Младший отрекомендовался запросто – Колей, поигрывал в «своего» и слегка «приблатненного». Как сказал бы Лаврик, «даже пытался по фене ботать не в жилу».
Старший – Виктор Иванович – от этого невольно хмурился. Но не оттого, что Коля делал это неловко и нелепо, а чтобы предъявить себя Мике, выросшему, как он понял из уголовного дела, в интеллигентной семье, ревнителем чистого русского языка. Что должно было демонстрировать подследственному как чистоту помыслов Виктора Ивановича, так и чистоту и непорочность той организации, которую он представлял вместе со своим младшим, еще «не совсем созревшим» коллегой Колей.
Полтора часа тому назад надзиратель открыл «выводному» конвоиру дверь новой Микиной камеры, поставил Мику лицом к стене, доброжелательно и достаточно нормально обшмонал его, как и было положено, и передал его конвойному. Вместе с Микиным планшетом, рисунками, карандашами и газетой «Красная Звезда» со статьей Константина Симонова.
Конвоир дал это все нести самому Мике и повел его в «спецпомещение». Не на допрос, а на так называемую беседу с представителями Сталинского райвоенкомата города Алма-Аты.
– Може, не в колонию, а на фронт сошлют... В колонии-то оно безопасней, – на ходу, словно чревовещатель, не разжимая губ, сочувственно прошептал конвойный, а вслух крикнул на весь коридор: – Руки за спину!!!
Мика тут же убрал руки за спину.
– В колонии я уже был.
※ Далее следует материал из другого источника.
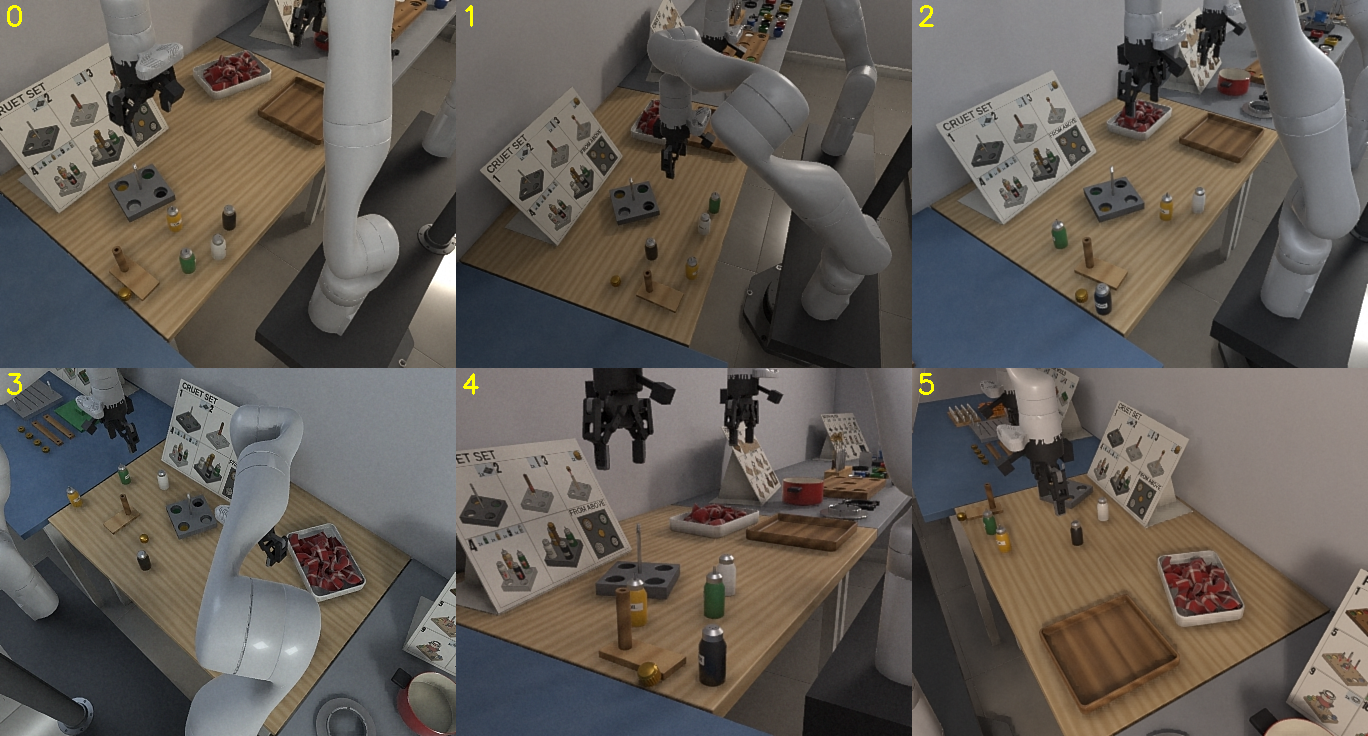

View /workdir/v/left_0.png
Лучше на фронт.
– Хоть ты и художник, а дурак, – пробормотал конвоир.
... Уже через десять минут Мика понял, что люди, пригласившие его на «беседу», к военкомату имеют такое же отношение, как он, Мика Поляков, – к казахскому «народному» оперному эпосу композитора Сандлера «Кыз-Жыбек». Но не показал им этого.
И как только этими «представителями военкомата» был задан вопрос, что думает Мика по поводу своей счастливой невредимости во время «взрыва» в камере, Мика вспомнил последнее чаепитие с гражданином начальником Петром Алексеевичем и ответил легко, не задумываясь:
– Курить хотелось – уши пухли! А «бычок»... Ну «охнарь»... Окурок в смысле, под нары закатился. Я полез туда за ним, а тут как жахнет!.. Я из-под нар вылезаю – ни двери, ни окошка... А меня ноги не держат... Ну я и прилег обратно на нары. И знаете, что самое интересное?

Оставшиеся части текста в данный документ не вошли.